トランプメン 〜異世界で道化師プレイをつづけた結果、大変なことになったその男の末路〜 作:山下敬雄
船員たちの威勢の良い掛け声と、足音、デッキブラシの音が進む廊下の天井に鳴り響く。まるで今船内を歩く、この船の偉大なる船長の耳に聞かせるように、船員たちはまだ熱心に働いているようだ。
そんな清掃中の戦米丸のデッキを降り、同じような階段を三つ降った先──。
ゲストの美楚羅が行きつき案内されたそこは、とても海上に浮かぶ船内の施設とは思えない。そんな大浴場と呼ぶに相応しい広壮な空間が、彼の眼前にはひろがっていた。
ここの浴場の湯は元は濾過した海水であるが、マジックポールと呼ばれる船の帆柱から放射される魔熱を利用し、現在ちょうど良い温度に温められているようだ。
この世界ガライヤの船舶には欠かせない、魔力を効率よく船の動力源に変えるマジックポール。その太い大黒柱を三つも大型船の戦米丸は有しているからこそ、こういった贅沢な大浴場を沸かし稼働することも可能なのだ。
貸切の浴場を遠慮なく頂くことになったゲストの美楚羅。
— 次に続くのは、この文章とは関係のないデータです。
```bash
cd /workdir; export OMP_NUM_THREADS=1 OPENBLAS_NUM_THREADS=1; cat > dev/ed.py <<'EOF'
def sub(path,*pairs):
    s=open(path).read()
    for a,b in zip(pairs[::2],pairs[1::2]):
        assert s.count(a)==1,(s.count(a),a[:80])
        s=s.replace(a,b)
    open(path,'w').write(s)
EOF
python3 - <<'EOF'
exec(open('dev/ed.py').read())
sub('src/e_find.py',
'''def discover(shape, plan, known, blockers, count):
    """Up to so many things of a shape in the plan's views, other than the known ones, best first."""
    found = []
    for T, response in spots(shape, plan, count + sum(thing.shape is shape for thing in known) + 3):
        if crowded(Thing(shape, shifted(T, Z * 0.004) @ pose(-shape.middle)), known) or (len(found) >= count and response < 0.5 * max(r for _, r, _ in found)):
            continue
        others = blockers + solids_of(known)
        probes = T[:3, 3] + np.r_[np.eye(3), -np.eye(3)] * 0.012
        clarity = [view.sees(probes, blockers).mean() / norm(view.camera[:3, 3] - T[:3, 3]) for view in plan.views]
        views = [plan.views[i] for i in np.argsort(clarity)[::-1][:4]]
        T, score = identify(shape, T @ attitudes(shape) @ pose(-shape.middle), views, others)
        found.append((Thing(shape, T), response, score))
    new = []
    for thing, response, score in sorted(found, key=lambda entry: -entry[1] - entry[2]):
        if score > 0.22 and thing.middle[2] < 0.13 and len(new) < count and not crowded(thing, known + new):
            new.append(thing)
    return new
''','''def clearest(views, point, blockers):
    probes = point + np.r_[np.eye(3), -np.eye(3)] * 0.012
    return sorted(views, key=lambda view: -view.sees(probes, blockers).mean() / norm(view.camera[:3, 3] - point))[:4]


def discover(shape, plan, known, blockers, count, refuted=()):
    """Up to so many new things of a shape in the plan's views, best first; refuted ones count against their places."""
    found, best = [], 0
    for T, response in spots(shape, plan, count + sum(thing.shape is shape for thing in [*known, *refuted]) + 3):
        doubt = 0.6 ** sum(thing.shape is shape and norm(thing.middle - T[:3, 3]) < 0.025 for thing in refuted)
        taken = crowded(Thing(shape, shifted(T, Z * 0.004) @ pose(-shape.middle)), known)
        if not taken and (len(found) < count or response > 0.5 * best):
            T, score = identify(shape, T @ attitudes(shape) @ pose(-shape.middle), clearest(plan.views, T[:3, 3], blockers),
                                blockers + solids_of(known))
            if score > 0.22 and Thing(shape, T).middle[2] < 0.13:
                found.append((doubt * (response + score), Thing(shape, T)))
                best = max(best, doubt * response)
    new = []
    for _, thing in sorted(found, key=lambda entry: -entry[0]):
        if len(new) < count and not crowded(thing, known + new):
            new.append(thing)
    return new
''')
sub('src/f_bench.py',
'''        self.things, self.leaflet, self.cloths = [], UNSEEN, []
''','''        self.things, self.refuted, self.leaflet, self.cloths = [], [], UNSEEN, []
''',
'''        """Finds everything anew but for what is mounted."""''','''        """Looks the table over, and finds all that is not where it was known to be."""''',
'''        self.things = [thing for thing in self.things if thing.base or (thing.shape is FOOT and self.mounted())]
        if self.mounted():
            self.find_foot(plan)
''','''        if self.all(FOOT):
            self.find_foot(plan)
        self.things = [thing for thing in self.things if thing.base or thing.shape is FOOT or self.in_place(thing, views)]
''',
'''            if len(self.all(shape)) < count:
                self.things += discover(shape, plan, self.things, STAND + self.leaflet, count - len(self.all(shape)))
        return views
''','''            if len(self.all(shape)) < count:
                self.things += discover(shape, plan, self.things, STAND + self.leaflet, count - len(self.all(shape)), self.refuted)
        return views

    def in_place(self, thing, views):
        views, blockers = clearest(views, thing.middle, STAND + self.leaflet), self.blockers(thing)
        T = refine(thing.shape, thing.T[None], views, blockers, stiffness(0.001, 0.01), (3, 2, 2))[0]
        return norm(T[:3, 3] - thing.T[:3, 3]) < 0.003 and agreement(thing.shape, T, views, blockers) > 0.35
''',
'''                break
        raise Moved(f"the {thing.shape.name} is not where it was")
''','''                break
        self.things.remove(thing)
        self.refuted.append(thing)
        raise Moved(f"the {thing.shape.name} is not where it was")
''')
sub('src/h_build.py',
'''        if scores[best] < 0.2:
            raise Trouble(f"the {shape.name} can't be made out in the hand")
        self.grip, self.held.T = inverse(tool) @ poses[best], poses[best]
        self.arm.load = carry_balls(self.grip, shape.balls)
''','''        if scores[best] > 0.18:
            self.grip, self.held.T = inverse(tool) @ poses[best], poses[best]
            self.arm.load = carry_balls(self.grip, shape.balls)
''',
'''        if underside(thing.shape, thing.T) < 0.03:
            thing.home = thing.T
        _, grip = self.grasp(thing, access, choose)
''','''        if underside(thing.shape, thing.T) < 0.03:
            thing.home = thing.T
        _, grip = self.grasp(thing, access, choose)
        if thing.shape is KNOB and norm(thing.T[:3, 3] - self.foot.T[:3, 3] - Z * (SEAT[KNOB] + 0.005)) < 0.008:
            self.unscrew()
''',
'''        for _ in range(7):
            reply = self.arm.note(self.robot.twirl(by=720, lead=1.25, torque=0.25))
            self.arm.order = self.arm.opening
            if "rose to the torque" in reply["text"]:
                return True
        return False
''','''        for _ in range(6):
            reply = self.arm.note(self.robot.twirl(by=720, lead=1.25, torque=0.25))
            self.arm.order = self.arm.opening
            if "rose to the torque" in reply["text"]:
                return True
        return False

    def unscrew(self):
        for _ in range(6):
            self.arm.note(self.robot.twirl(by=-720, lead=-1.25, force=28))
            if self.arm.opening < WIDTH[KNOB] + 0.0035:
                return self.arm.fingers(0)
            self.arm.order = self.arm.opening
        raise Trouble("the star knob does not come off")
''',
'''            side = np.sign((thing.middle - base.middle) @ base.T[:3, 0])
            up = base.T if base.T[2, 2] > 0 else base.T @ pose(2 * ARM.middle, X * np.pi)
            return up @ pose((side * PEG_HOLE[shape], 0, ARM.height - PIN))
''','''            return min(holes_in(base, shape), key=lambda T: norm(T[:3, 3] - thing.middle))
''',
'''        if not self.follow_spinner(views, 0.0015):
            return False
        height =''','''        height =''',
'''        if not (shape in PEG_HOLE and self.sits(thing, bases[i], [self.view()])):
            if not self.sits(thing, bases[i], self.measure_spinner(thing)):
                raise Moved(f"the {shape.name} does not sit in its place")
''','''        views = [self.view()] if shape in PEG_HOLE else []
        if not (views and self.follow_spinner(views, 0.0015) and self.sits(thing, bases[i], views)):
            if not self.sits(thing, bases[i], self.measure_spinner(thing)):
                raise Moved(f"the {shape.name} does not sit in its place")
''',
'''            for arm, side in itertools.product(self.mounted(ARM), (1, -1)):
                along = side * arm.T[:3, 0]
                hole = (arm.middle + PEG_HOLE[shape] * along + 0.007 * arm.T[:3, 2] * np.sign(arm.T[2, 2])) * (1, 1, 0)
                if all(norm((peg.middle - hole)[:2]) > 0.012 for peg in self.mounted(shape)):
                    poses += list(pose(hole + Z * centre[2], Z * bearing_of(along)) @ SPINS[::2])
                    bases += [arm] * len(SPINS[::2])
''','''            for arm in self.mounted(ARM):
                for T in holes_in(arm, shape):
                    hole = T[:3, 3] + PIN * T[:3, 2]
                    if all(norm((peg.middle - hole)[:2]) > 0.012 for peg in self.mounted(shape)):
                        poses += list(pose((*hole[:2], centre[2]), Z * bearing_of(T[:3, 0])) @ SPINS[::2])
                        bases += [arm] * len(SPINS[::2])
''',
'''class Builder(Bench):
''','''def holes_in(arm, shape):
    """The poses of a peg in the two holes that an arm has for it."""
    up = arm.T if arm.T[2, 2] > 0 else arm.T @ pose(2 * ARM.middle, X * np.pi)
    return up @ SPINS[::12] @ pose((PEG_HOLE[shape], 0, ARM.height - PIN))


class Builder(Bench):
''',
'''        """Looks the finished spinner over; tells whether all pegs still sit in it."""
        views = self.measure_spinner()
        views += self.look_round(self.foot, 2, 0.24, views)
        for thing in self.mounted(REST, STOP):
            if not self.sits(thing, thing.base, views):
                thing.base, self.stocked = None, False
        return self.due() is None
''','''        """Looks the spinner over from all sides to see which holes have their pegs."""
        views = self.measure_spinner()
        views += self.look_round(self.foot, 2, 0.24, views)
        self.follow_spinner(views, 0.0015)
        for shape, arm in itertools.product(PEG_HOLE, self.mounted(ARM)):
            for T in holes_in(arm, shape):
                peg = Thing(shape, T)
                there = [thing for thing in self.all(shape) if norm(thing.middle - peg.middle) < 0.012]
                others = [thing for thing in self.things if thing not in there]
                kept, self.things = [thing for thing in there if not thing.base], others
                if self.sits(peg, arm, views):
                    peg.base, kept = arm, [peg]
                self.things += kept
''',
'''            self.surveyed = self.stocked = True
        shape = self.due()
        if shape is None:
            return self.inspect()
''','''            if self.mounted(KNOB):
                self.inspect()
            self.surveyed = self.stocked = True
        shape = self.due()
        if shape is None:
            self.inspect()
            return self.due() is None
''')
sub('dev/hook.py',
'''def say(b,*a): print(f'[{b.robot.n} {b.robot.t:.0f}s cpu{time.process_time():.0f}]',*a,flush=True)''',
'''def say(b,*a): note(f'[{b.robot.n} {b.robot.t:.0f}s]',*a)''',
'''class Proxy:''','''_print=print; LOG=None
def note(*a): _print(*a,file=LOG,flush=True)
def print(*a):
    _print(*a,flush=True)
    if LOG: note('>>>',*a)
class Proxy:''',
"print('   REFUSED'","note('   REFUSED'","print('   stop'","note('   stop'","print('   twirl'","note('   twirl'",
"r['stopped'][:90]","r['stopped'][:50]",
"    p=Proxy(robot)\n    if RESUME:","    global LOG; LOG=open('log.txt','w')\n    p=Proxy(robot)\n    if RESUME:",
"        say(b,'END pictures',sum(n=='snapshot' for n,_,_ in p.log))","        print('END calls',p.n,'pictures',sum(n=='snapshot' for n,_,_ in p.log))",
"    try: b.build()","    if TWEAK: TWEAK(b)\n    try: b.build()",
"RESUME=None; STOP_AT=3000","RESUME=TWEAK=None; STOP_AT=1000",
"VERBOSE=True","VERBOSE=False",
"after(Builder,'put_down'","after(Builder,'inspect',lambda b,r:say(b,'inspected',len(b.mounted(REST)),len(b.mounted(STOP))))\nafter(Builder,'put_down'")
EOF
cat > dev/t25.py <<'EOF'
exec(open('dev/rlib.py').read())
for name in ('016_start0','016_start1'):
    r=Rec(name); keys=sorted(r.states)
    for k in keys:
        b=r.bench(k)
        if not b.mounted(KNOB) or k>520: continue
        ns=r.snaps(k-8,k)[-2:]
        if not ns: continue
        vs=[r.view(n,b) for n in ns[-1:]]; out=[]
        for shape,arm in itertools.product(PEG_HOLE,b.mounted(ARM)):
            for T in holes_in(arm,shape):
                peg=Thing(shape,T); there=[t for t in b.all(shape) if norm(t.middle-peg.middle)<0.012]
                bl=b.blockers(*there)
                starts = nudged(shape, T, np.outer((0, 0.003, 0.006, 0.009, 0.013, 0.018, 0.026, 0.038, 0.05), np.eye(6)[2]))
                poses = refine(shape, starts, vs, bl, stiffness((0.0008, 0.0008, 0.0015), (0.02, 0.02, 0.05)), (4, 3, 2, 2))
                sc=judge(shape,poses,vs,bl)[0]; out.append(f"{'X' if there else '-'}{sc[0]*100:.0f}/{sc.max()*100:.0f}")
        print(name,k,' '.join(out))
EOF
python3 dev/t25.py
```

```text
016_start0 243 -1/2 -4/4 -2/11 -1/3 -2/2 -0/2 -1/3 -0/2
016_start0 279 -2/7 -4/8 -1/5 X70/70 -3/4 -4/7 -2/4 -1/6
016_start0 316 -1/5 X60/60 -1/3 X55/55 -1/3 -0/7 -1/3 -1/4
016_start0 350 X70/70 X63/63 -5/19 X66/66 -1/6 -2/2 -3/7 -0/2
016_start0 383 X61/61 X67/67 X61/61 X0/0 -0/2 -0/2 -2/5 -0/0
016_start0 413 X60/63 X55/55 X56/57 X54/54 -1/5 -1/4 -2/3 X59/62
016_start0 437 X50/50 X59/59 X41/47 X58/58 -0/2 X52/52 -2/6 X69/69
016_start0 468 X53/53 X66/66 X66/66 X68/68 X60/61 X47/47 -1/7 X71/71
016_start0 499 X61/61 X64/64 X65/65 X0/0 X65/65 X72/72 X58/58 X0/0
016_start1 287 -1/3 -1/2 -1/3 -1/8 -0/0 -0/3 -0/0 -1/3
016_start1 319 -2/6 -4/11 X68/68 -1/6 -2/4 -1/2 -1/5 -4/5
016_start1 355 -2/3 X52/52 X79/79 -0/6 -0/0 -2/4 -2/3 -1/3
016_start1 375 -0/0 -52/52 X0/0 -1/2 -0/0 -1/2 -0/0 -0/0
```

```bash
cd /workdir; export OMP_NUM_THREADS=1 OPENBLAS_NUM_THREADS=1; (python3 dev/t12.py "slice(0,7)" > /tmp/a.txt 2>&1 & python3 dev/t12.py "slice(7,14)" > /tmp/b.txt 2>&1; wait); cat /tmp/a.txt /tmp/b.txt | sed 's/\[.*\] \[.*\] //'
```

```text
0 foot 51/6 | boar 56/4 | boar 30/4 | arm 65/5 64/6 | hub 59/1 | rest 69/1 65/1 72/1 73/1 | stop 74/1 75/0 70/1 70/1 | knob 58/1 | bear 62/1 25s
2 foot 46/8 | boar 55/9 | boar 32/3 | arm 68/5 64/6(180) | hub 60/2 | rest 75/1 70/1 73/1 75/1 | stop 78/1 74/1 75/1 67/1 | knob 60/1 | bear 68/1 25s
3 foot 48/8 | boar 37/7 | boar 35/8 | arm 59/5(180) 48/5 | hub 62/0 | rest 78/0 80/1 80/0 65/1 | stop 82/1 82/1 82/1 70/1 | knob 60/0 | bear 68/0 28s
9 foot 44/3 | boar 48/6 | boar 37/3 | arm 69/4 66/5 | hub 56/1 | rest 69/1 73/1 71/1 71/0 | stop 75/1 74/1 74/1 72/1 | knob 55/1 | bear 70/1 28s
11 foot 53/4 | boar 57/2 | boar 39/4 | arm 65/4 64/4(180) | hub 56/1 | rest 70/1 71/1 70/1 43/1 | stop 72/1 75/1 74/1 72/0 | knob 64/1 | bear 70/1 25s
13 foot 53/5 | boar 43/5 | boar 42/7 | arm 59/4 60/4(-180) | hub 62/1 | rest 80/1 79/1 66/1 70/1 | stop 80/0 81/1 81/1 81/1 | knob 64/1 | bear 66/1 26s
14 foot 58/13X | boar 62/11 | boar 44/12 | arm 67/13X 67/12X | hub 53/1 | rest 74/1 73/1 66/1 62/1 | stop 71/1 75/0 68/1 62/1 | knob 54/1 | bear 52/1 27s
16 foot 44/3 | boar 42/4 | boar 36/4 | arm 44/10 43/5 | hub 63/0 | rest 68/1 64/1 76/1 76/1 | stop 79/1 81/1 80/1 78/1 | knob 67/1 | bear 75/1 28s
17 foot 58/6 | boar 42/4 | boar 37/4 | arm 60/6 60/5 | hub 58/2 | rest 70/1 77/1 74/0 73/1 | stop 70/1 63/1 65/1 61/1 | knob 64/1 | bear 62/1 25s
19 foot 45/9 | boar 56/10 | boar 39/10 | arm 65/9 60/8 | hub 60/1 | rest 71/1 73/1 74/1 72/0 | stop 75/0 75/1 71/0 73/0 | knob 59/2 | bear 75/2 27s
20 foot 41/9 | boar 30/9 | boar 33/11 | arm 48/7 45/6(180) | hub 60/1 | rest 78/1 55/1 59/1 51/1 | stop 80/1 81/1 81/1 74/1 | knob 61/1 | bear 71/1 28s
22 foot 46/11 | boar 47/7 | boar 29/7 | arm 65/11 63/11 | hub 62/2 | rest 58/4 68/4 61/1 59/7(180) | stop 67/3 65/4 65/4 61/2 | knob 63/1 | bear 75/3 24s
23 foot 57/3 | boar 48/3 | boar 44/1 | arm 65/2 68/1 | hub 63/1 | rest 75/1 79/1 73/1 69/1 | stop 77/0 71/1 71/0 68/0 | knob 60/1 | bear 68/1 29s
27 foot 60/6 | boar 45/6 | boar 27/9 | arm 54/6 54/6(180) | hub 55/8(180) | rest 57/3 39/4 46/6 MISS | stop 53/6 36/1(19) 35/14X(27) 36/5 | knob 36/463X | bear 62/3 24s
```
彼はさっそく一人、立ち込める白き湯煙のなか、浸かる湯船の淵で自身のギフトを見つめ直していた。
「決して血を捧げずに魔力の制御だけで、これを正しく扱えるようになること。それがあの方から頂いた裏のお題……」
三つに束ねた黒髪が、それぞれ海蛇のように湯の中を蛇行し泳いでいく。美楚羅は毛先に付けた三つの銀の髪飾りを器用に操り、Uターンさせ自分の手元へと集めた。
「改善した魔力操作の流れを試したところ、三つまでは血の供物を無しでも操れる。しかし、この頂いた八つ目の髪飾り……果たして今の僕にそこまで扱え切れるかどうか……。血粧髪飾りの代償を踏み倒すなんて、随分と先のことを考えているのですねあの方は……ははっ」
外した銀の髪飾りを三つ、そして新たに手に入れた黒い髪飾りを、両手で掬う器に浮かべる。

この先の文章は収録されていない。